Leistungs- und wirkungsorientierte Justizbehörde

  • Wir orientieren uns in unserem beruflichen Denken und Handeln am Gesamtauftrag der Zürcher Jugendstrafrechtspflege.
  • In der Strafuntersuchung erarbeiten wir rasch, effizient und differenziert die Entscheidungsgrundlagen für den Abschluss des Verfahrens. Im Vollzug stellen wir die Wirksamkeit in den Vordergrund unseres Handelns.
  • Die jugendstrafrechtliche Arbeit bedingt das Zusammenwirken zwischen JugendanwältInnen und SozialarbeiterInnen Tür an Tür – von Anfang an und umfassend. Sie bedarf ebenso der Unterstützung durch leistungsstarke SekretariatsmitarbeiterInnen, die den Auftrag der Jugendstrafrechtspflege kompetent mittragen.

Zusammenarbeit

  • Väter und Mütter beziehen wir konstruktiv in unsere Arbeit ein; wir unterstützen und stärken sie in ihrer erzieherischen Aufgabe. Wo nötig arbeiten wir mit weiteren Personen aus dem Umfeld der Jugendlichen zusammen.
  • Aussenstehende Fachleute setzen wir punktuell und fallweise ein. Von Personen und Institutionen, die wir mit dem Massnahmevollzug beauftragen, erwarten wir ein Arbeiten nach pädagogisch und therapeutisch anerkannten Grundsätzen sowie eine zielgerichtete Leistung und Wirkung. Diese überprüfen wir regelmässig.
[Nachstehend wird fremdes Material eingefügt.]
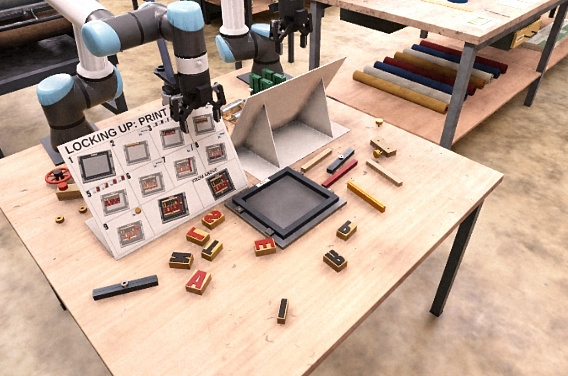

Wir gewährleisten die notwendige Unterstützung.
  • Die Zusammenarbeit mit Polizei, Untersuchungs- und Gerichtsbehörden sowie weiteren Stellen gestalten wir zielgerichtet und wirkungsvoll.

Kommunikation

Wir kommunizieren klar, verständlich und sachlich - und achtsam.

Führung

  • Der Leitende Oberjugendanwalt schafft eine transparente Führungsstruktur und ist für das Erarbeiten und Durchsetzen der Führungsgrundsätze verantwortlich.
  • Alle Vorgesetzten führen – ermöglicht durch eigenmotivierte, selbstgesteuerte und fachlich kompetente MitarbeiterInnen – ergebnisorientiert.
  • Sie fördern ihre MitarbeiterInnen durch fachliche und persönliche Fort- und Weiterbildung sowie durch den beruflichen Erfahrungsaustausch in deren Fähigkeiten zu effizientem und effektivem Handeln.
  • Unser Arbeitsklima ist von gegenseitigem Respekt und von Toleranz geprägt; wir lassen Konflikte nicht anstehen.